Payment processing rates in USA are ___

Can somebody help me double check something? I don’t know the answers to those questions

I feel like I read WeChat processes payments at 0.1% while Stripe/PayPal are still around 2%



I have a credit card that gives me 1.5% cash back on every transaction. I'm reading that Visa typically charges 2.3% to merchants, and Stripe charges 2.9%, ignoring per-transaction fees. So Stripe itself probably gets around 0.6% of each transaction, and at least on average 1% of each transaction goes to cardholder bonuses, and the card issuer gets around 1.3%. Of course both Stripe and the issuer have some fraud prevention built-in, I don't know how much that amounts to (and how much more effective China is at combating fraud, though it's possible WeChat simply doesn't accept as much liability as American payment processors do.)


Your conflating fees charged to Merchants (by processors) and rewards offered to Card Holders (by issuers).

While often the same bank performs, or is a partial owner involved in, both processing and issuing, the percentages you quote are largely disjoint.

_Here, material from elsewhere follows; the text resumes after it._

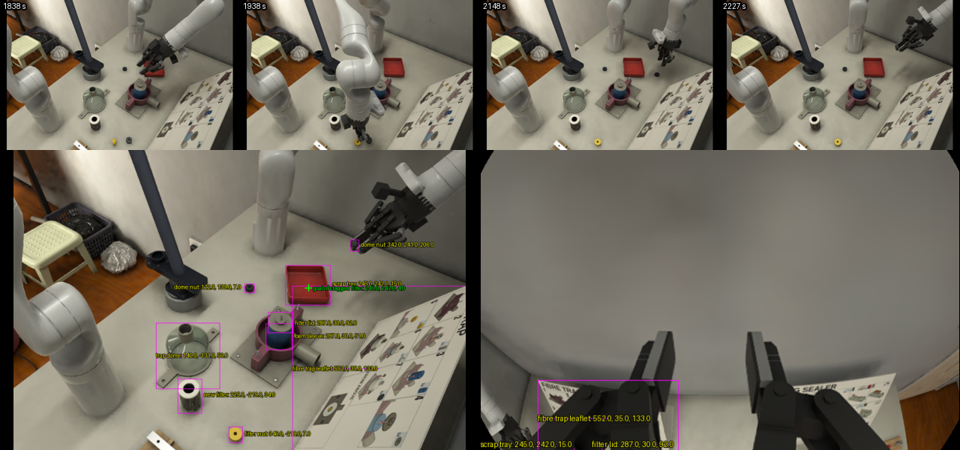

> I'm reading that Visa typically charges 2.3% to merchants ...

The Discount Rate[0] a Merchant pays varies significantly based on the line-of-business, charge-backs, processing contract, and a bunch of other things.

> ... at least on average 1% of each transaction goes to cardholder bonuses ...

Again, issuer costs have no bearing on Merchant fees nor the profitability of processors.

0 - https://www.creditcards.com/credit-card-news/glossary/term-d...


Again, issuer costs have no bearing on Merchant fees nor the profitability of processors.

If this is true, then where does the cash back come from if not as a cut of the merchant fees?


> > Again, issuer costs have no bearing on Merchant fees nor the profitability of processors.

> If this is true, then where does the cash back come from if not as a cut of the merchant fees?

Interest rates + membership fees charged by issuers to Card Holders.


I don't think that is correct. Merchants are charged different rates based on the cash back rates of a given card. Merchants have to eat most of that cash back being given to the card holders.


Interchange fees are higher on premium (rewards) cards. The merchant may contractually pay a fixed percentage that accounts for the expected mix of cards, but those rewards absolutely come from merchant fees.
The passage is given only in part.